Perhaps as a caveat, Gaudi2 has a significantly higher TDP than the A100, so in terms of performance per watt the difference is smaller.
Ultimately, what’s most optimistic about Gaudi2 is that it provides a 2x performance advantage over the A100 in the same process node. This suggests that Habana simply has a superior architecture that lacks all the heft inherited from the A100 being a GPU with AI capabilities. So when Habana finally achieves process node time-to-market parity, it will likely have clear leadership. (If Gaudi2 had launched in 2020, it would have had 2x leadership for 2 years instead of 2 months.)
Potential impact on inventory
A successful foray into AI could not only fuel Intel’s growth, but it could also serve as a key indicator of Intel’s technology leadership. If investors recognize this (with Intel working out some of its other issues over the next few years), then perhaps the stock market will reward Intel with a higher multiple, similar to Nvidia and others.
As a reminder, this was one of the two pillars of Pat Gelsinger’s “double double” strategy for the stock price: double the earnings at double the multiple.
Takeaway for investors
The launch of Gaudi2 is above all a moral victory. On the same process node, Habana claims it provides a 2x performance advantage over the A100. However, with Nvidia moving to the H100 next quarter, Habana’s leadership will admittedly be short-lived. Nevertheless, Gaudi is the first line of chips from many startups that have emerged that seriously challenges Nvidia. The other encouraging sign is that it’s launching only six months after Gaudi became available from AWS (albeit with a six-month delay), suggesting that Habana is steadily reducing its process disadvantage. While AWS hasn’t announced anything yet about plans to introduce Gaudi2, it should allow Habana to maintain its existing performance-per-dollar advantage in the cloud.

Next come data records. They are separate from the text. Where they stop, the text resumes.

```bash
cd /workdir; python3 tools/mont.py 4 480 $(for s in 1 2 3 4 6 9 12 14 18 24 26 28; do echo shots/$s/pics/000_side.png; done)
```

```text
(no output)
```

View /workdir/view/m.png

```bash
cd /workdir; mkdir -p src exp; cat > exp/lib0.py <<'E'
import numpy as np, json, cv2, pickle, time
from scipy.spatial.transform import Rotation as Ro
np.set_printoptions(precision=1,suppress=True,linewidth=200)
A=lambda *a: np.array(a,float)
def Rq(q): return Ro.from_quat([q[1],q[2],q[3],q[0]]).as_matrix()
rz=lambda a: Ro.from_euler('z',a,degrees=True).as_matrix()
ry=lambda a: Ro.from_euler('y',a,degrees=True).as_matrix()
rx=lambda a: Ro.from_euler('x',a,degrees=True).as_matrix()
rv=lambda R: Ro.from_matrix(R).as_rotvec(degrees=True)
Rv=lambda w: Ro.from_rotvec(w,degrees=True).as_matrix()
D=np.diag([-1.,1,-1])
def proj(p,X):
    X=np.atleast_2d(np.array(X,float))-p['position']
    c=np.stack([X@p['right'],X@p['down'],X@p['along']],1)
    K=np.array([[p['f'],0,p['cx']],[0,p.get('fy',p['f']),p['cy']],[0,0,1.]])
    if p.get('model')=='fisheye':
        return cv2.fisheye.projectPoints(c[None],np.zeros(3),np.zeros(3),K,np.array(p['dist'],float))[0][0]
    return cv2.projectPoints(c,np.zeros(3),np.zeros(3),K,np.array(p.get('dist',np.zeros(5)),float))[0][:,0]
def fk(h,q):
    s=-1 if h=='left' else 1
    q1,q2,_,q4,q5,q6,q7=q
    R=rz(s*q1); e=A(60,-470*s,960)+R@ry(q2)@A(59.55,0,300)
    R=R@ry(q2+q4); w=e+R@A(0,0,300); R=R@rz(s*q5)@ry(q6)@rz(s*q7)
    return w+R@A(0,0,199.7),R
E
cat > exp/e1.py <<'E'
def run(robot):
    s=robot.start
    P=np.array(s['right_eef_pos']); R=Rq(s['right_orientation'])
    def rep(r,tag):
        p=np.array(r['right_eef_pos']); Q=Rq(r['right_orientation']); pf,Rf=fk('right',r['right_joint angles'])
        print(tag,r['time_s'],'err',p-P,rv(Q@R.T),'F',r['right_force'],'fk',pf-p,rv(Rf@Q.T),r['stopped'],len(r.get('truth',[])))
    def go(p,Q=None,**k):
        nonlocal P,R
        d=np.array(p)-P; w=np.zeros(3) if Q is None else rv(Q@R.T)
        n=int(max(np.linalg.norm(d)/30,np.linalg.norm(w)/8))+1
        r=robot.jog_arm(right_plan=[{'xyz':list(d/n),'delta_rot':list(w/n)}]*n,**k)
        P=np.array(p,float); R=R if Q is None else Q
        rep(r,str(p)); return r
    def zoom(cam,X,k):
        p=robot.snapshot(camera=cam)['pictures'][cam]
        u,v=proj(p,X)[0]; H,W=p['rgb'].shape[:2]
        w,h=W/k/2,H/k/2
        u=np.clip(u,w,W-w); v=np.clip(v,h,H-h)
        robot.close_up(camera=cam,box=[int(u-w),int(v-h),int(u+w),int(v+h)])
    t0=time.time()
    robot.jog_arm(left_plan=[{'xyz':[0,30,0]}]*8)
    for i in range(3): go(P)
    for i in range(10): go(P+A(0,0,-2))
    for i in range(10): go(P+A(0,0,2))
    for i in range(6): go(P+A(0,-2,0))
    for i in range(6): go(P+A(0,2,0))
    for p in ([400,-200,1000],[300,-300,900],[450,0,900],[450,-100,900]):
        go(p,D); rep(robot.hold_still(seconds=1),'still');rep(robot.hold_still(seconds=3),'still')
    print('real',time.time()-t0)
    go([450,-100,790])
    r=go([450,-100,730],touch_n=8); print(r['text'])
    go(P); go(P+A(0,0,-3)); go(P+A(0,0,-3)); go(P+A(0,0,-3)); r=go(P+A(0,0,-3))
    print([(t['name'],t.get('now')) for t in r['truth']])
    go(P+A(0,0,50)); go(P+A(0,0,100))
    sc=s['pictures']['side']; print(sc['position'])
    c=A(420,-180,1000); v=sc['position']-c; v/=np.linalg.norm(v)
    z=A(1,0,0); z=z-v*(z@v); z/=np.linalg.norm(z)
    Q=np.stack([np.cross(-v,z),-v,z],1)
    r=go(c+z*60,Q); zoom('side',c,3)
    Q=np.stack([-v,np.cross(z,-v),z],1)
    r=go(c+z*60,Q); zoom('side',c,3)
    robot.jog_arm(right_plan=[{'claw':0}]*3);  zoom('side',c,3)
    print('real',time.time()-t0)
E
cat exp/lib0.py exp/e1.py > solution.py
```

On a higher level, 2022 marks an important year for Intel’s AI strategy, following many years of development. After Gaudi2, Intel will further release its Ponte Vecchio GPU (which should have similar performance to the H100) as well as the Sapphire Rapids Xeon processor with AMX matrix acceleration instructions – these are like Tensor cores inside each processor, eliminating the need for a separate processor. GPUs. In the second half, Intel will also launch Sapphire Rapids with HBM.
In summary, Nvidia is far from the only competitor in AI, whose market share leadership is primarily in the training part of AI model building, not inference where the Xeons are (MORE ) widely deployed for years already. By the end of the year, Intel will have not one but three leading products to compete in this space. Given Nvidia’s premium pricing and margins, the current market share status quo seems untenable.